Los infractores de tránsito
Tenemos problemas importantes en nuestra ciudad metropolitana para acatar las normas. En la investigación que publicó Rodrigo Martínez en este diario, el pasado domingo, sobre la reincidencia en las infracciones de tránsito, la psicóloga jurídica Eliana Mejía explica que los reincidentes en esas infracciones son por lo general narcisistas, que no tienen empatía por los peatones ni ciclistas y no respetan las normas de tránsito simplemente porque “se creen superiores a esas normas y a las leyes”. Muchos infractores reincidentes tienen altos niveles de estudio y por lo tanto, capacidad económica para pagar una multa, que es el único castigo.
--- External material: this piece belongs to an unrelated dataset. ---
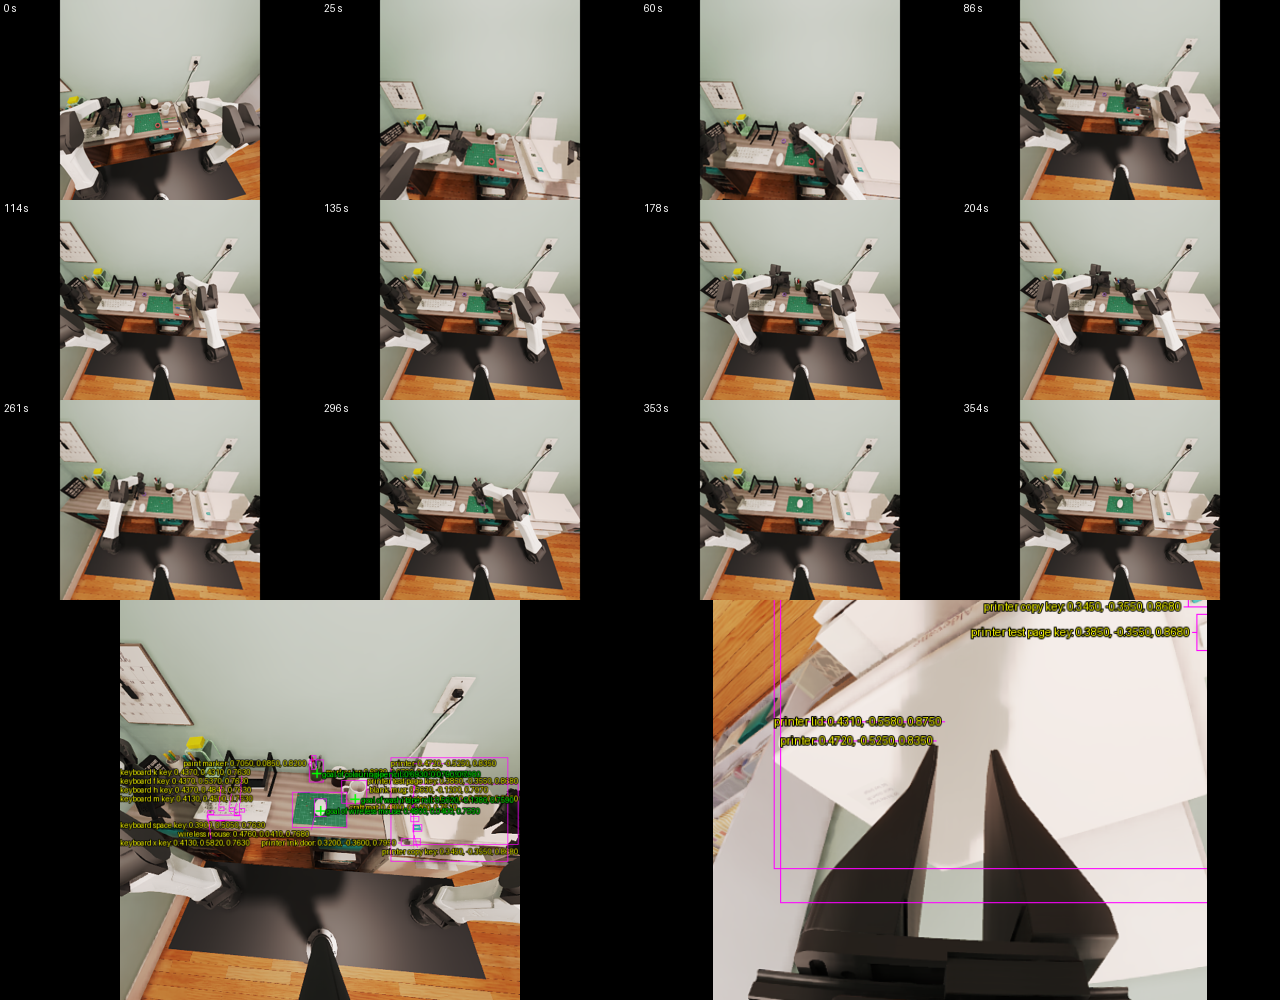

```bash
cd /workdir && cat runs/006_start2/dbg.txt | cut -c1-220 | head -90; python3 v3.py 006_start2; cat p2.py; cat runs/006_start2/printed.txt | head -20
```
¿Qué tipo de ciudadanos son, al creerse por encima de la ley y de la norma? ¿Durante esos “altos niveles de estudio” nunca les explicaron el cuidado por el otro cuando conducen objetos (carro y moto) que claramente pueden dañar la vida de otros? ¿Son incapaces de comprender que con pagar un dinero, no se puede resarcir el daño causado en la vida y salud de una persona?
El tema de las fotomultas ha causado gran debate en nuestra ciudad. A muchos les produce indignación el dineral que se recauda con ellas porque no se sabe a dónde va a parar. Pero en esta ocasión lo que causa indignación es que un gran número de conductores de carro y moto sean incapaces de asimilar con su inteligencia las consecuencias para las víctimas al transgredir las normas de tránsito y que crean que con dinero solucionan el castigo de la infracción. ¿Qué hacer ante esa mentalidad irresponsable, típica de un menor de edad? Si a estos “mayores de edad” no les duele el bolsillo, ¿Qué sí les dolerá?
Vuelve y juega el tema de la educación. ¿Qué tipo de educación se está impartiendo? Por muy profesional o de alto nivel que sea, parece que ella solo tiene como objetivo “enseñar” a la gente cómo escalar socialmente, pero no a hacer de esta, una mejor sociedad. En el estudio publicado, más del 60 % de los infractores, frecuentes y no frecuentes, tienen escolaridad superior a una técnica. Son los mismos que, según el estudio, “se creen superiores a esas normas y a las leyes”.
¿Así que, aquí, la gente obtiene un cartón de cualquier cosa y cree que todo lo demás debe rendirse a sus pies, incluidas las normas?.